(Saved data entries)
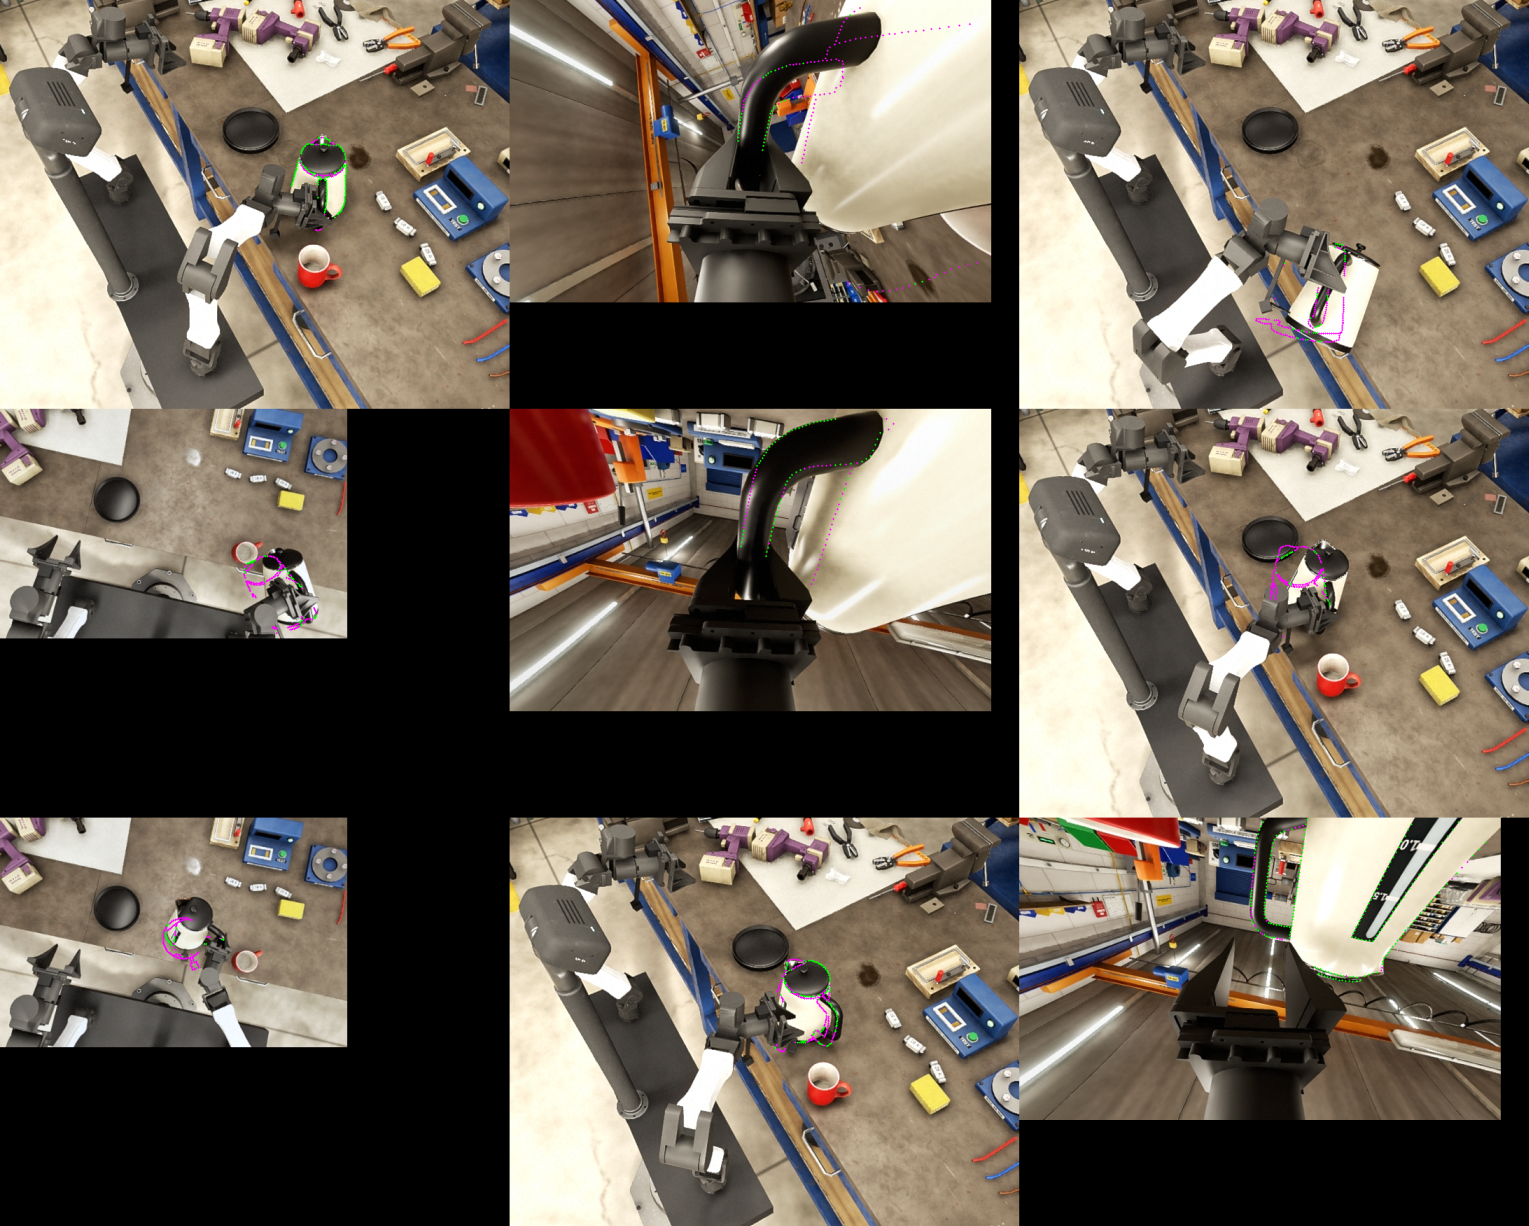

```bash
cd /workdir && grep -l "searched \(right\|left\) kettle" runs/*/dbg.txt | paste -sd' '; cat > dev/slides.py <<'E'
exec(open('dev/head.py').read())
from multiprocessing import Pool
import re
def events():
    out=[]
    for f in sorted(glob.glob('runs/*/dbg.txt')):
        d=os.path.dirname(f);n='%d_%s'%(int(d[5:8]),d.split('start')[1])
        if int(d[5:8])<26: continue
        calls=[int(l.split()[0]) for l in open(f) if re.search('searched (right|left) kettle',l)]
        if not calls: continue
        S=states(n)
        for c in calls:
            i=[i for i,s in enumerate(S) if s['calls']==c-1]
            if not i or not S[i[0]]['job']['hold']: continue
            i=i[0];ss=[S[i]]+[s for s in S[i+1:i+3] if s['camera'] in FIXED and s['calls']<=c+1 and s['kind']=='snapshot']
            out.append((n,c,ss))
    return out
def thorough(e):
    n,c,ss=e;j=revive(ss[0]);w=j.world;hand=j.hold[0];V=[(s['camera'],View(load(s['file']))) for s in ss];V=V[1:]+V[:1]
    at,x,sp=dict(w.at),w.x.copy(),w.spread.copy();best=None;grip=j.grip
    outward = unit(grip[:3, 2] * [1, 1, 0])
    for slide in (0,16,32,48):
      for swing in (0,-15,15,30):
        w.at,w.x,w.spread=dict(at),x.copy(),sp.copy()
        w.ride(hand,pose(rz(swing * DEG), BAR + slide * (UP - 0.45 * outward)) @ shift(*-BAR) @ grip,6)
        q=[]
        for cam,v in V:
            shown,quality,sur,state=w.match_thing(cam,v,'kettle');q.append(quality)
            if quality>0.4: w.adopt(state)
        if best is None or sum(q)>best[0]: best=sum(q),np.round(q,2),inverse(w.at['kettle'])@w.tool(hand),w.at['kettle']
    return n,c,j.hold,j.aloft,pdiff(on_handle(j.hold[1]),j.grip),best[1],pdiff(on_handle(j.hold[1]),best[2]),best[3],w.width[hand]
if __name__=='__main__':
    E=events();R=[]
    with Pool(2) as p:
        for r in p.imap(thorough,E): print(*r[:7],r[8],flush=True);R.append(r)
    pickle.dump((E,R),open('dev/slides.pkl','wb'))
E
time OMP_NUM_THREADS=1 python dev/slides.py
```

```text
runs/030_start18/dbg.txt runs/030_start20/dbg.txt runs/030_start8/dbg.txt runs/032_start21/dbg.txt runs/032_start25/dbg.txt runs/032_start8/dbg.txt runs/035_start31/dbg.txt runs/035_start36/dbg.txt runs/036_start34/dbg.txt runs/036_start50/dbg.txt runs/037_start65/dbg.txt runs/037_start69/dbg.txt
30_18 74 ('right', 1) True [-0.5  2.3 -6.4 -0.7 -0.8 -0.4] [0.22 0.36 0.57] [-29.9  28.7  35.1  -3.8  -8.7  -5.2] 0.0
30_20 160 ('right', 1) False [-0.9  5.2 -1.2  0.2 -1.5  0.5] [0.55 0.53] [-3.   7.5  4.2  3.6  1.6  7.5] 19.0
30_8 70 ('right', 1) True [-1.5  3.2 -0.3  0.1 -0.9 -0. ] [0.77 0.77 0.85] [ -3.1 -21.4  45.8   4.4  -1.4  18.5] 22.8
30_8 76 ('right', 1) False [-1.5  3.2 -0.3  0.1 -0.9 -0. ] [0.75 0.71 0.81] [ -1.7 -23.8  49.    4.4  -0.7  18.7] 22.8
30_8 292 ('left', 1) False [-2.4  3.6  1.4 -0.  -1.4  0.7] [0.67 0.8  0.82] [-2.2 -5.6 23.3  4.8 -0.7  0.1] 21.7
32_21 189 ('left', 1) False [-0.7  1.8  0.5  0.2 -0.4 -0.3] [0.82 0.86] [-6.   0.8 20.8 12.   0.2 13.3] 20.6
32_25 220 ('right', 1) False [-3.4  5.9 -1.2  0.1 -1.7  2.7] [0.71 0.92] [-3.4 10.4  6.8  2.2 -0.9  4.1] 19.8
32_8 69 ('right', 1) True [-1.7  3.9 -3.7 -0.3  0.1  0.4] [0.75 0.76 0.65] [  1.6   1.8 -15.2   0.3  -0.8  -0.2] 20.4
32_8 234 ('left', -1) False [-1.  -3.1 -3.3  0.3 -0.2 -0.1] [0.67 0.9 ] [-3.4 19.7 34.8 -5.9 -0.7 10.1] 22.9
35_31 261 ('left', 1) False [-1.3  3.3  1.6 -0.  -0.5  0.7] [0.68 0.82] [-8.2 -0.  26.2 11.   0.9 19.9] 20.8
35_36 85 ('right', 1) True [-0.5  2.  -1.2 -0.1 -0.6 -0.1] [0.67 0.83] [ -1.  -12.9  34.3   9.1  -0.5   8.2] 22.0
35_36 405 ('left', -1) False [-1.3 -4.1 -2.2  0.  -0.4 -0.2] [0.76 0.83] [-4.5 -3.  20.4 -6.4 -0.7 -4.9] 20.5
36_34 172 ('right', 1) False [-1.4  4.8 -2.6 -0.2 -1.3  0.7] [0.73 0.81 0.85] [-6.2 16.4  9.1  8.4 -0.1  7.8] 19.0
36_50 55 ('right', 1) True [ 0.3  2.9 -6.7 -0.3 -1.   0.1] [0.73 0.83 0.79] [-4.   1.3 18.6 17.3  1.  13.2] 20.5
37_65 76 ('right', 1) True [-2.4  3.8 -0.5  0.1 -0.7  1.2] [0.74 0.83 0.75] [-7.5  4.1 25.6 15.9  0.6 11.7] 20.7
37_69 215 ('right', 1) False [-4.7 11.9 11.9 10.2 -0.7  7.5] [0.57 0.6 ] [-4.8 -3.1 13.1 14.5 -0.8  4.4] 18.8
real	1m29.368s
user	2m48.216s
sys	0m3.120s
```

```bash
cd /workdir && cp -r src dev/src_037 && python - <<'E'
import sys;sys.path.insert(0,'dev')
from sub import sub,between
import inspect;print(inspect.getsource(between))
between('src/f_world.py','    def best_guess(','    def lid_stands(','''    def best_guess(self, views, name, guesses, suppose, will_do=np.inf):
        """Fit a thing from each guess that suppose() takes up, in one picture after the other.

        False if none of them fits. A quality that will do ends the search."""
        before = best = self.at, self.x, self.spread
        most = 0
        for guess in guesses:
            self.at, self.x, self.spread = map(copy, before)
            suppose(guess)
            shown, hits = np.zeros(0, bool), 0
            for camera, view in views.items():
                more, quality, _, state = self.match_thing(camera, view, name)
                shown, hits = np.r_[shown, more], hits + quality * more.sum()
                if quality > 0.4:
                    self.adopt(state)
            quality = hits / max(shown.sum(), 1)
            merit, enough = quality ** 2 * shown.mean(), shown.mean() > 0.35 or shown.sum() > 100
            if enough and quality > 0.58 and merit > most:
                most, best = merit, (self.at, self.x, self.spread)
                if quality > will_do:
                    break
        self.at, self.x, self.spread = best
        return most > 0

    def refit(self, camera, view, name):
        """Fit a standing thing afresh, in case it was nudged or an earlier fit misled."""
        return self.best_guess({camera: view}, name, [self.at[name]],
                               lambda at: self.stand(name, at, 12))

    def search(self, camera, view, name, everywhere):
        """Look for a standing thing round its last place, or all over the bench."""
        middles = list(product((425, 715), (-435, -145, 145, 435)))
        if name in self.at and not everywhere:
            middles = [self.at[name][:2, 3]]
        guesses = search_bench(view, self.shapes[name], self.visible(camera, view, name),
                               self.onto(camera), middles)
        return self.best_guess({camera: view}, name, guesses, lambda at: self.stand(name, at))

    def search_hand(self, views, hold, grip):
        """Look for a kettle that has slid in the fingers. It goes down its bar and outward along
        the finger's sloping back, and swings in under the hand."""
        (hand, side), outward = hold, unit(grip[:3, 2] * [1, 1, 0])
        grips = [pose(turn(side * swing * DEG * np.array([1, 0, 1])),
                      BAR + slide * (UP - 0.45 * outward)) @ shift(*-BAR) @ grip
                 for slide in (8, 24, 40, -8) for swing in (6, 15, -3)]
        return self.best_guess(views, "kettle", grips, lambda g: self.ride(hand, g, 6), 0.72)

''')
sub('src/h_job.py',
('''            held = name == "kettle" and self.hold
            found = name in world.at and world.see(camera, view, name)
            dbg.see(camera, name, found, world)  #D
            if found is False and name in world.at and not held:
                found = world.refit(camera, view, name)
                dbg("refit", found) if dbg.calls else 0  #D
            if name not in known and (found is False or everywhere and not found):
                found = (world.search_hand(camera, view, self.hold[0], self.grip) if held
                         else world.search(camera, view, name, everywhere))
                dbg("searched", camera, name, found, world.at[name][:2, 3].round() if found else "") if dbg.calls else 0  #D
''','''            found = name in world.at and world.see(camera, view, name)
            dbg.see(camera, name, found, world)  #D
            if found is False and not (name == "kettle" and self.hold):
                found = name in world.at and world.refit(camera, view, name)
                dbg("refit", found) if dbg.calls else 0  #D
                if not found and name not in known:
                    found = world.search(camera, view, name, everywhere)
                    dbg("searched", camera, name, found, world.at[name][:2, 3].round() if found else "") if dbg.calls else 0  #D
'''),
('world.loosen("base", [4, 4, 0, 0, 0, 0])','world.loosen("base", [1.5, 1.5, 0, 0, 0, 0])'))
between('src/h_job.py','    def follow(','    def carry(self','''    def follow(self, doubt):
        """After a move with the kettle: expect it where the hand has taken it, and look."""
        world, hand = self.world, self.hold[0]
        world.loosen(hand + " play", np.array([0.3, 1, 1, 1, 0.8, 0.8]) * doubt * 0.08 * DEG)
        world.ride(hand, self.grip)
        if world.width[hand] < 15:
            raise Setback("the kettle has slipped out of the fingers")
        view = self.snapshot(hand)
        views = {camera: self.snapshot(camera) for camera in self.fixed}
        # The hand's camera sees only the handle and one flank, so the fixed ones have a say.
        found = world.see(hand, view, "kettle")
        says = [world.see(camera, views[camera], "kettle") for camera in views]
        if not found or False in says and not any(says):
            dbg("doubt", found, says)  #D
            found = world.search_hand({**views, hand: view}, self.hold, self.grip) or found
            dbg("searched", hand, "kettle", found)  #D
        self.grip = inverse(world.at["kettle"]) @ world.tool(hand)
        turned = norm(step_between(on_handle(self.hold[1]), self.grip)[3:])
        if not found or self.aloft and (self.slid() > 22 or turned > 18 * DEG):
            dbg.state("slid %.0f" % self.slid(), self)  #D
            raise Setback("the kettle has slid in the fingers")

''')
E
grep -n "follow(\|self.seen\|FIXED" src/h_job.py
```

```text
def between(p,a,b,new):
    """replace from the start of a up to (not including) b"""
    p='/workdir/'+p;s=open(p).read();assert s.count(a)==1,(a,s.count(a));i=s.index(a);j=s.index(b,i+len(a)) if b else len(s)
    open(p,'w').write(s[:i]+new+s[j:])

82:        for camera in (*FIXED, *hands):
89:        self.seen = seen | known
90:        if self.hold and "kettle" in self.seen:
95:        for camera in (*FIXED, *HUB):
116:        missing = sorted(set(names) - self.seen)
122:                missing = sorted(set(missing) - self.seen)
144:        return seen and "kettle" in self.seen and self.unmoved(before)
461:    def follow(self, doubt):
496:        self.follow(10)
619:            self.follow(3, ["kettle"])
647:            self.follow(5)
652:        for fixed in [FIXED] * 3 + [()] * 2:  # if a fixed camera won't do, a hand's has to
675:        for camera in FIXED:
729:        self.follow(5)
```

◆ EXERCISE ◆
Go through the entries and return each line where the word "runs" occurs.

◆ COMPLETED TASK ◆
cd /workdir && grep -l "searched \(right\|left\) kettle" runs/*/dbg.txt | paste -sd' '; cat > dev/slides.py <<'E'
    for f in sorted(glob.glob('runs/*/dbg.txt')):
runs/030_start18/dbg.txt runs/030_start20/dbg.txt runs/030_start8/dbg.txt runs/032_start21/dbg.txt runs/032_start25/dbg.txt runs/032_start8/dbg.txt runs/035_start31/dbg.txt runs/035_start36/dbg.txt runs/036_start34/dbg.txt runs/036_start50/dbg.txt runs/037_start65/dbg.txt runs/037_start69/dbg.txt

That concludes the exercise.